仕事も、俺なんかより出来る奴だけれど、今日のこの状態は・・・」
シオンの前には分厚く綴られた紙の束が数冊と、綴られていない紙が幾枚も机の上を覆っていた。
「シオンちゃん、これ今日までに提出のやつじゃん。
リアム、まだ到着してないみたいだけれど、マズイんじゃない?
二日後には・・・」
机に溜まった書類を見て、ギャビンはため息をついてシオンの首根っこを鷲掴みにした。
「お前だけ怒られるならいいが、俺にも飛び火する」
呆れたように言うと、ギャビンはバスルームまでシオンを引きずっていき、服のまま大きな体を、湯がタップリ入ったバスタブに投げ入れた。

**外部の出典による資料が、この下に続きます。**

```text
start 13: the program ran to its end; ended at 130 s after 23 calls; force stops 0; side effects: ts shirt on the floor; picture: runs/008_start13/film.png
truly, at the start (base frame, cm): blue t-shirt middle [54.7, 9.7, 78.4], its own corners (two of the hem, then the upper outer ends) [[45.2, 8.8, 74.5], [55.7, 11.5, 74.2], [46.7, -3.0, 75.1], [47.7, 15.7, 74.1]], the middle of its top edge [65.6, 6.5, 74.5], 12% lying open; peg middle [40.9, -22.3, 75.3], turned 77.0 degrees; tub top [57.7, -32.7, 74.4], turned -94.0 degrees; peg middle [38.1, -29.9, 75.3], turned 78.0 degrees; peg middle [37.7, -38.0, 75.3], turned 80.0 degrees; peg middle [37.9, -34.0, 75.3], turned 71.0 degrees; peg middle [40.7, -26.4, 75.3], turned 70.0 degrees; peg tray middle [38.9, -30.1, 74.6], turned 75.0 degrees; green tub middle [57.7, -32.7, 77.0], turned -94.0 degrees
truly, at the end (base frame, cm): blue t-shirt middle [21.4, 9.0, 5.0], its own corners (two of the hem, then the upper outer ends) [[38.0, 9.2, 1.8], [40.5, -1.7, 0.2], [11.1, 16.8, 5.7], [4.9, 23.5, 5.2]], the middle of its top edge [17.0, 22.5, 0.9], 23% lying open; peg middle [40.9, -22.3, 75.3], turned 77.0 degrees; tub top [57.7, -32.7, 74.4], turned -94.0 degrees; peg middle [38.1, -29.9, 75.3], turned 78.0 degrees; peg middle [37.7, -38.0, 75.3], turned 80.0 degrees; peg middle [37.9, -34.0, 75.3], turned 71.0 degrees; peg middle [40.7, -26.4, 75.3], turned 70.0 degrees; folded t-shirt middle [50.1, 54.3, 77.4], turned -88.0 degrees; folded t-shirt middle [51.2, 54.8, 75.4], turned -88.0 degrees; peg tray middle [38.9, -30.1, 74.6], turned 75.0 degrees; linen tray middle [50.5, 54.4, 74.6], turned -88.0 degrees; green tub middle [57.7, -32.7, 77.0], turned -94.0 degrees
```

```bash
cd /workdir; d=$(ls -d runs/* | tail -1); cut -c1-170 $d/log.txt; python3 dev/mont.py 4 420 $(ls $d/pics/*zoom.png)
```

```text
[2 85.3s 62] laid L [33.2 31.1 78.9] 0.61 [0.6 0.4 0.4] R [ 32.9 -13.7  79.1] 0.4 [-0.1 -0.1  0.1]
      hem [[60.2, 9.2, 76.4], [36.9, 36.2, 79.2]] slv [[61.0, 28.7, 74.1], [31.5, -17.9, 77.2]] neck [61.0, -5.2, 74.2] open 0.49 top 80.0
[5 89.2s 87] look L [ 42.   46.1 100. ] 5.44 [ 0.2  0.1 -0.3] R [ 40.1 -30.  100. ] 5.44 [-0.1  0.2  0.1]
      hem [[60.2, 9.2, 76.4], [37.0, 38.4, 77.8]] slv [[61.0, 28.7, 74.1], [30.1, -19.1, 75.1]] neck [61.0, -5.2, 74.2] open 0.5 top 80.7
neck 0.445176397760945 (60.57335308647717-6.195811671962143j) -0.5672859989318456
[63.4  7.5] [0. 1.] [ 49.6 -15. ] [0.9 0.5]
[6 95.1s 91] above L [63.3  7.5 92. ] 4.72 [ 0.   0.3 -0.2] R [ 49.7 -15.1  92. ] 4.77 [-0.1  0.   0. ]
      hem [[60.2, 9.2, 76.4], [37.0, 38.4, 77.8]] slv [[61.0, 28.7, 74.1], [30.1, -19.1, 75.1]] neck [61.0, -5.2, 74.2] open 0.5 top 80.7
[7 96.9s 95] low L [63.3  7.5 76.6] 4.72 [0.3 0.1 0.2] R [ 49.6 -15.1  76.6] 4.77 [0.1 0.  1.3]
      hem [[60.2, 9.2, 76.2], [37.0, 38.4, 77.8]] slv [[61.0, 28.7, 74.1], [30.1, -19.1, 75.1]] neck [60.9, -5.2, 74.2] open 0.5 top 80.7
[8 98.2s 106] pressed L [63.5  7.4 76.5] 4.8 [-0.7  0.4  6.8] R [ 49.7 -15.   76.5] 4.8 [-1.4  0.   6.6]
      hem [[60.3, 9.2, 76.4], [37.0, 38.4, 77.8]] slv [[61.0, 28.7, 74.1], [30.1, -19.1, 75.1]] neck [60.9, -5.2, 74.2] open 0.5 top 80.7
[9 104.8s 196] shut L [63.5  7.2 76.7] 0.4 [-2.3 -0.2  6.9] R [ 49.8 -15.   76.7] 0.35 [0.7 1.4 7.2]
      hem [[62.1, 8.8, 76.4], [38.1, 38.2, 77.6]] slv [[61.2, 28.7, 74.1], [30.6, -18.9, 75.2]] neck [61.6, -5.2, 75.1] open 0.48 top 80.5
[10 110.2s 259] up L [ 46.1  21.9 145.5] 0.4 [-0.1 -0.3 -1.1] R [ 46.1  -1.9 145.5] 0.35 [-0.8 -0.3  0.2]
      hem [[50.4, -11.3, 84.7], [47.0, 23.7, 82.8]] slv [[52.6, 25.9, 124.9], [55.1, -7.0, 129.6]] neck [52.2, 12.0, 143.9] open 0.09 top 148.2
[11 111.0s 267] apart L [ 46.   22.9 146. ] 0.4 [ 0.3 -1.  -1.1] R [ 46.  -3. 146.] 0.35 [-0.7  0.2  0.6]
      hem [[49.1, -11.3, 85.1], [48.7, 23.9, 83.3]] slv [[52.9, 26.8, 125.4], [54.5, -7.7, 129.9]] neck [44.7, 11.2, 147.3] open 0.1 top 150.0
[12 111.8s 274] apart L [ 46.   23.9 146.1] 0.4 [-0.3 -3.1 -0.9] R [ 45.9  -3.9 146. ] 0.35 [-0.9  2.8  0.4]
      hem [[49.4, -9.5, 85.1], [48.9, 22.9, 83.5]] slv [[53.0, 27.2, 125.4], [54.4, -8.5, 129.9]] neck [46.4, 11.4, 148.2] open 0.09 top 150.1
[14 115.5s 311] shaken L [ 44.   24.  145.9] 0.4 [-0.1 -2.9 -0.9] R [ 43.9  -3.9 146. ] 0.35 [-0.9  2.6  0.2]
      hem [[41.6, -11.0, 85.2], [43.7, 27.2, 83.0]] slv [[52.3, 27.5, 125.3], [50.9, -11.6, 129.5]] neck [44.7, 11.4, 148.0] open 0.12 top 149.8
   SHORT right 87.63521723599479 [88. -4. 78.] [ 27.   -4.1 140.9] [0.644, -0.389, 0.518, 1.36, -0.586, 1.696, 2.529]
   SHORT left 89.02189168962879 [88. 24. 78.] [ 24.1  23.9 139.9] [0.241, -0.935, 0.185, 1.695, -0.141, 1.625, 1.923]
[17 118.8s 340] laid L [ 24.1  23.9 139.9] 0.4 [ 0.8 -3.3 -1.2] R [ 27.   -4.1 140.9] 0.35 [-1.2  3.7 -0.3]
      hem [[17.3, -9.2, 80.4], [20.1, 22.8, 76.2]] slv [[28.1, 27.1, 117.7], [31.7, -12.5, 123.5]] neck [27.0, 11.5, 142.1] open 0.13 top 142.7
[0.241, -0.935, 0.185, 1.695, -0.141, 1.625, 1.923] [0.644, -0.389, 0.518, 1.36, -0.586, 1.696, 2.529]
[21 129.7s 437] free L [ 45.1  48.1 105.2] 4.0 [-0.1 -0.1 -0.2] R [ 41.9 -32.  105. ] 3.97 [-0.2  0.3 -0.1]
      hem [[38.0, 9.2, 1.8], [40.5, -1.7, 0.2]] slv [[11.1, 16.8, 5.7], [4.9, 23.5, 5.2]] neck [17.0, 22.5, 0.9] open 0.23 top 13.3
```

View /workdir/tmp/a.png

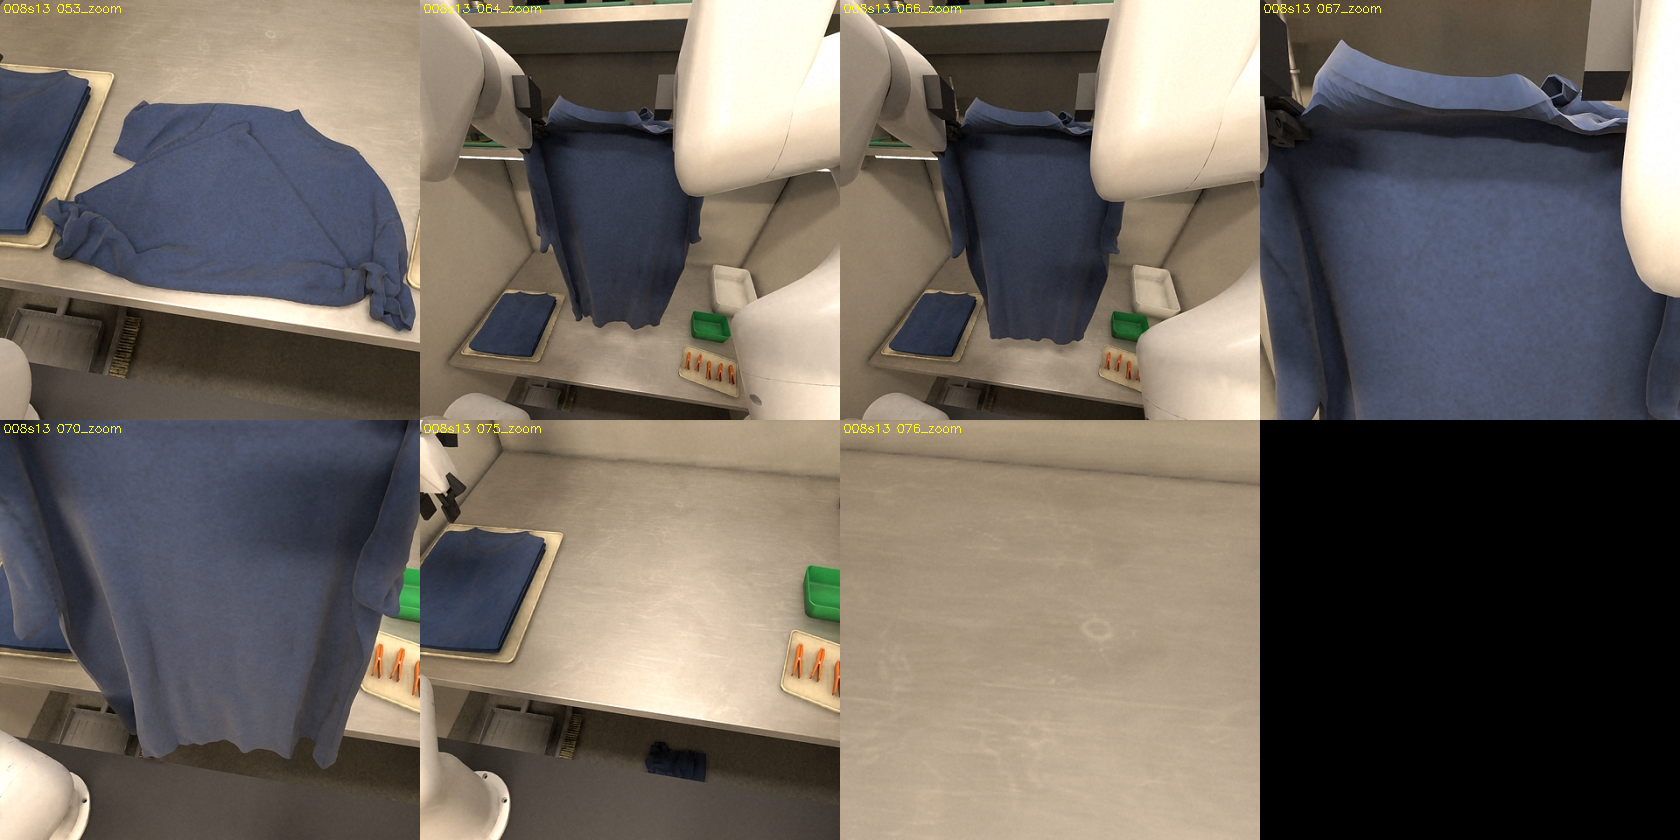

追いかけてきたリュヤーの鼻を、甘いバラの香りが襲った。
昨日、自分が入った時とは随分違う香りに戸惑った。
「この匂いじゃぁ、余計に夢心地か?」
ギャビンは水中から顔を出したシオンの頭を鷲掴みにし、幾度となく水中へと沈めた。
その口調と手つきは激高しているわけでもなく、至って普通だった。
抵抗することもなく、シオンの体内に薔薇の香りが温かなお湯とともに入り込む。
鼻や口、耳からも入り込み、上も下も分からなくなった。
視界は真っ赤なバラの花弁で覆われ、燃え盛る炎を思わせた。
「おい、そんなにしなくても・・・」
慌ててその手を止めながら、やっぱりギャビンのスイッチもまだ掴みきれないと、リュヤーは思った。
「シオン、目、覚めたか?」
「・・・ああ、お陰様で。
目は覚めた」
薔薇の炎から強引に出され、アンバーの瞳が視界に飛び込んできた。
その見慣れた色が今はとても忌々しく思えた。
今、シオンが求めているものはアンバーの瞳ではなく、目の覚める緑の瞳だった。
「晩餐までには戻る」
頭を鷲掴みにしている手を払い除け、バスタブから静かに出ると、濡れた服を脱ぐでもなく、そのままバスルームから出ていった。
「書類、どうすんだ?」
「・・・リュヤー、やってみる?」
二人は、そんなシオンから目が離せないでいた。